Empreendedorismo

Lições para as próximas gerações das empresas familiares

Confira cinco orientações para jovens que irão integrar, ou já ingressaram, em empresas familiares
É presidente do conselho de administração do Grupo Algar.

Compartilhar:

Sendo um País relativamente novo, a condução das empresas familiares brasileiras ainda está nas mãos de segundas ou terceiras gerações – como é o meu caso, ocupando a terceira geração à frente de um grupo quase centenário, o Grupo Algar, fundado pelo meu avô (Alexandrino Garcia) e depois conduzido pelo meu pai (Luiz Alberto Garcia).

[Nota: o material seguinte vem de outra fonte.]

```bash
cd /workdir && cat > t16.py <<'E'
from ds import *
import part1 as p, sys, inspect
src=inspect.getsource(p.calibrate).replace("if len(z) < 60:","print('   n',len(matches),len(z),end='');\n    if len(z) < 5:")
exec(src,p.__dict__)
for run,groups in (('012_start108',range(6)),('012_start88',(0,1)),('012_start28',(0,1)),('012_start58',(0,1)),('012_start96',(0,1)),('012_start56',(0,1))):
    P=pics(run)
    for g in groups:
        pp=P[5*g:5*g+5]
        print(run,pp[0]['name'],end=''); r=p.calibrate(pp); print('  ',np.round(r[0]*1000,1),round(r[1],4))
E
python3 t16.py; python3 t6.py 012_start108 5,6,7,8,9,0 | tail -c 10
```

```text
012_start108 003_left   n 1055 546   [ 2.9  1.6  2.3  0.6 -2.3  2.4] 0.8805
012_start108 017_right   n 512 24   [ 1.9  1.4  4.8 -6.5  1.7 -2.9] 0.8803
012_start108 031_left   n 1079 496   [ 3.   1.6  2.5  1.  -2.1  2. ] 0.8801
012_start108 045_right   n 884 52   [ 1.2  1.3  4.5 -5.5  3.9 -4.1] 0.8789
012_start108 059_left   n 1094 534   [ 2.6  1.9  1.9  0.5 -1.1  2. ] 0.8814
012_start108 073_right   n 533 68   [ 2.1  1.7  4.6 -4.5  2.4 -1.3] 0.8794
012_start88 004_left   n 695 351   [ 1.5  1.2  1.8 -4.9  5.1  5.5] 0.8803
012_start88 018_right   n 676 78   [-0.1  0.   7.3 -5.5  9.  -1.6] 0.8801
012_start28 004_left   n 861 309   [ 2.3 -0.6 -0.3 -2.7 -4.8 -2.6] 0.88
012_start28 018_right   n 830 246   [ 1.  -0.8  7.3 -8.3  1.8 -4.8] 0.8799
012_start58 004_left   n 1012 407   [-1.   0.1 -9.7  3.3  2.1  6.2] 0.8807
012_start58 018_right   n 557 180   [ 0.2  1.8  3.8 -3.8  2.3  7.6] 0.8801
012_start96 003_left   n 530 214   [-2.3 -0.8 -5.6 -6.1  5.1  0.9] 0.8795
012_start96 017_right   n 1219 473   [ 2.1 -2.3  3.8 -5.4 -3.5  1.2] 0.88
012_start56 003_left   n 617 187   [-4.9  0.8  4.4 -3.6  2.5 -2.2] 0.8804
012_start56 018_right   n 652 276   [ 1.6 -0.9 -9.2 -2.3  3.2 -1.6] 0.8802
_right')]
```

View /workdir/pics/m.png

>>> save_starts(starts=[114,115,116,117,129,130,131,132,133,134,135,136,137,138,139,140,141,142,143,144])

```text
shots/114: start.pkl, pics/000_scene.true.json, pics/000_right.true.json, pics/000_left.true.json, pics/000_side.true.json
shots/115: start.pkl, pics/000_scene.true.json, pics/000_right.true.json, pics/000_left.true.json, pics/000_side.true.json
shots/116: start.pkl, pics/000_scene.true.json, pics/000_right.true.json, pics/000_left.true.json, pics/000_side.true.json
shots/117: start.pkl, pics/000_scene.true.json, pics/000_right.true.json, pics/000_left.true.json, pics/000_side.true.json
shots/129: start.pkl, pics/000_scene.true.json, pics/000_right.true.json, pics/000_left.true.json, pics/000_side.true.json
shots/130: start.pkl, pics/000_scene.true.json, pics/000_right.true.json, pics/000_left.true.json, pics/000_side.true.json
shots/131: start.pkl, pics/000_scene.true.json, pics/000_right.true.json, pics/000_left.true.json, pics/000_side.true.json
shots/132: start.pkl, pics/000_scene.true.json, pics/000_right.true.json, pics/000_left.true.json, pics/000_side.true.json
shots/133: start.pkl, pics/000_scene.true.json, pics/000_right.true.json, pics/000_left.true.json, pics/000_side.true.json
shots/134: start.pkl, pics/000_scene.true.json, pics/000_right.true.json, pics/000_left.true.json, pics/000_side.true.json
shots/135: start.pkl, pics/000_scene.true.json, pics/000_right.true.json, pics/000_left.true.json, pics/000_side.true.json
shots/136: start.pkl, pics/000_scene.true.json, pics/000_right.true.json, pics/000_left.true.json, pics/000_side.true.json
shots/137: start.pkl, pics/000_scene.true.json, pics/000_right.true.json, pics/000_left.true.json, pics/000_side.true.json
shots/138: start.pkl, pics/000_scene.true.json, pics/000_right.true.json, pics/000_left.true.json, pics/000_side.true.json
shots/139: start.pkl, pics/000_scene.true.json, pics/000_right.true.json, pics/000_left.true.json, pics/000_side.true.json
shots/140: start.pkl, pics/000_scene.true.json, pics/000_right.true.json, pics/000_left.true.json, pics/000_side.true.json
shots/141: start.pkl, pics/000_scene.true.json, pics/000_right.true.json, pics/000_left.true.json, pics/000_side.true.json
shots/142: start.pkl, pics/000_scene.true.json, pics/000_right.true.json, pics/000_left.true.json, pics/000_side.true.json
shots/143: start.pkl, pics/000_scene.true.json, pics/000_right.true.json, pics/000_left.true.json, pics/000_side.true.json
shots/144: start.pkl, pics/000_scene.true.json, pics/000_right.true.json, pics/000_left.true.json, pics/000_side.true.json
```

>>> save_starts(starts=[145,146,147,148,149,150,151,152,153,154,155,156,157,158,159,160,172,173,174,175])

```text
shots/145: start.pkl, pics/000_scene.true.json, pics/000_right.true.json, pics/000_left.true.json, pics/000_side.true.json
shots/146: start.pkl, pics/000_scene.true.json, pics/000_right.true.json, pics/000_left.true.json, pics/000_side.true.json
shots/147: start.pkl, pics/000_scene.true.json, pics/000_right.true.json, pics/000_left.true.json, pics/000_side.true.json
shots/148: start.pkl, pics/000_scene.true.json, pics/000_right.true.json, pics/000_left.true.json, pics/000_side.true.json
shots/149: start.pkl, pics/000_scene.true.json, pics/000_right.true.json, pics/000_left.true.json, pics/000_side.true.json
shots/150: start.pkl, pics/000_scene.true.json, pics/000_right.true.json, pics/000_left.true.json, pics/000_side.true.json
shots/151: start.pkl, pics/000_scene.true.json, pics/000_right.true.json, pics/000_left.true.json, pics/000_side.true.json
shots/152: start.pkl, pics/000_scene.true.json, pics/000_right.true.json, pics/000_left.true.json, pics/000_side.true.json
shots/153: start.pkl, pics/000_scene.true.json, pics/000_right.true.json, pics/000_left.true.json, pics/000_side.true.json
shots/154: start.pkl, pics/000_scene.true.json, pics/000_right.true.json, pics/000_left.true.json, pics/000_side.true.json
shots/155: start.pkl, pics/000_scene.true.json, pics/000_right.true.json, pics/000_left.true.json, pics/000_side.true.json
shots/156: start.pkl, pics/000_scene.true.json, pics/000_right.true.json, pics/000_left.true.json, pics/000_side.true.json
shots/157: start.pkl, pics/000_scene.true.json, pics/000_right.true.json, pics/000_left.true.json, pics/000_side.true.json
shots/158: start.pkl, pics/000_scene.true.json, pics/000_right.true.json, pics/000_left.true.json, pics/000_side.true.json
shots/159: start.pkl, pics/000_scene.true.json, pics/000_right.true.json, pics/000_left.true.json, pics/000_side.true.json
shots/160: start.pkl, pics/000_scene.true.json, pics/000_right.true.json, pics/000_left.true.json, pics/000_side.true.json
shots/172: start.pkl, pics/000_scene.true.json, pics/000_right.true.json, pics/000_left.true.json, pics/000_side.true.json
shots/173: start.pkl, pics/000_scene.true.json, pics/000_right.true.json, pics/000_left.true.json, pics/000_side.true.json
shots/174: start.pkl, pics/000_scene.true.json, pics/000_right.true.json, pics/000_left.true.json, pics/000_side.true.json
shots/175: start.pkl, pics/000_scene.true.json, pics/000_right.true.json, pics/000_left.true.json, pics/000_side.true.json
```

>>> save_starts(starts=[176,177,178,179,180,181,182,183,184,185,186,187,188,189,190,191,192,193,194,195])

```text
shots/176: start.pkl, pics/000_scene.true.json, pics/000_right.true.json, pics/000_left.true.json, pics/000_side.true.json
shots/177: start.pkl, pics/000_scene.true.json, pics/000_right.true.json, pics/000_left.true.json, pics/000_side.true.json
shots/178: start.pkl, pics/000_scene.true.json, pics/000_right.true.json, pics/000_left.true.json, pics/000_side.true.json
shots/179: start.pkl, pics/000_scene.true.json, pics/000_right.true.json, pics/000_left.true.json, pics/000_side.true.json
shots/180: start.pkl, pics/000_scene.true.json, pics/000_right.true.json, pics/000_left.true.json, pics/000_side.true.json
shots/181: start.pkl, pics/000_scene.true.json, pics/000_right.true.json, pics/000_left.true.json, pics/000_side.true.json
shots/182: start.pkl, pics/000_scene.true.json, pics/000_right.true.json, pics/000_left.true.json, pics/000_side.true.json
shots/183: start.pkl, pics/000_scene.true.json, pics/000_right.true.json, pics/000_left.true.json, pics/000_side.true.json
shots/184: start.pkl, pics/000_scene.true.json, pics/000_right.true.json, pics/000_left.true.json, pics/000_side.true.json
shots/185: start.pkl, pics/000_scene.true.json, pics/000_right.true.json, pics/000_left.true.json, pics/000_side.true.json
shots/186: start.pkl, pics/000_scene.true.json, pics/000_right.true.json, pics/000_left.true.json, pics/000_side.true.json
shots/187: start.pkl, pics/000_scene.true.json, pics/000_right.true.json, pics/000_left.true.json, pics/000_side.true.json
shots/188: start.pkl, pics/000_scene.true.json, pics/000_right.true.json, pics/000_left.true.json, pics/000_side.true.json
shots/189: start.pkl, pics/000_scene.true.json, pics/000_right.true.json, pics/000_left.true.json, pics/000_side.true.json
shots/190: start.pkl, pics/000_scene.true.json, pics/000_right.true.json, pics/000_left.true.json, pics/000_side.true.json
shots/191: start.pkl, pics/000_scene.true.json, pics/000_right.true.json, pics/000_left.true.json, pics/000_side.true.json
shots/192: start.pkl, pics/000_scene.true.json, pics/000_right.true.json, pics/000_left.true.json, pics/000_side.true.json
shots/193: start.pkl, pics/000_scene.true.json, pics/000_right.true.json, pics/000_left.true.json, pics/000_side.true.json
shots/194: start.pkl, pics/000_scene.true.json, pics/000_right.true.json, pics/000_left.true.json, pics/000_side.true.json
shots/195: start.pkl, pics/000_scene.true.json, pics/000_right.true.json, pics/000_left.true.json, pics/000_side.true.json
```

Assim como ocorreu comigo no passado, as quartas gerações estão, nesse exato momento, preparando-se para assumir esse imenso desafio, que vem carregado de uma grande responsabilidade: preservar o legado que foi responsável pelo sucesso até aqui e, ao mesmo tempo, ter a coragem de inovar e construir um futuro próspero. Para elas, alguns breves conselhos de quem já percorreu essa mesma jornada:

__1. Ninguém herda uma empresa ou um ativo.__

Uma nova geração de empresa familiar não herda somente ativos ou empresas, mas muito além disso. O que se herda é o legado familiar, que é intrinsecamente ligado ao propósito da organização. Herdamos os valores, que precisam permanecer sempre vivos, para fortalecer a cultura organizacional. Essa cultura é mais importante do que o próprio negócio em si – pois os negócios são dinâmicos e sempre mudam, mas a cultura, com seus princípios e valores, é perene.

__2. É preciso olhar para fora para buscar as competências necessárias.__

As novas competências, que serão a base das novas gerações, certamente passarão por hard e soft skills muito diferentes das anteriores. Antes de tudo, é preciso investir em uma excelente formação acadêmica, mas tendo clareza de que a parte teórica não se sustenta por si só. Ela é fundamental, porém precisa ser complementada com a vivência, tanto em experiências globais quanto em empresas que não fazem parte do círculo familiar. É importante trabalhar fora, ter um chefe, conhecer diferentes realidades e ter oportunidade de testar diferentes habilidades.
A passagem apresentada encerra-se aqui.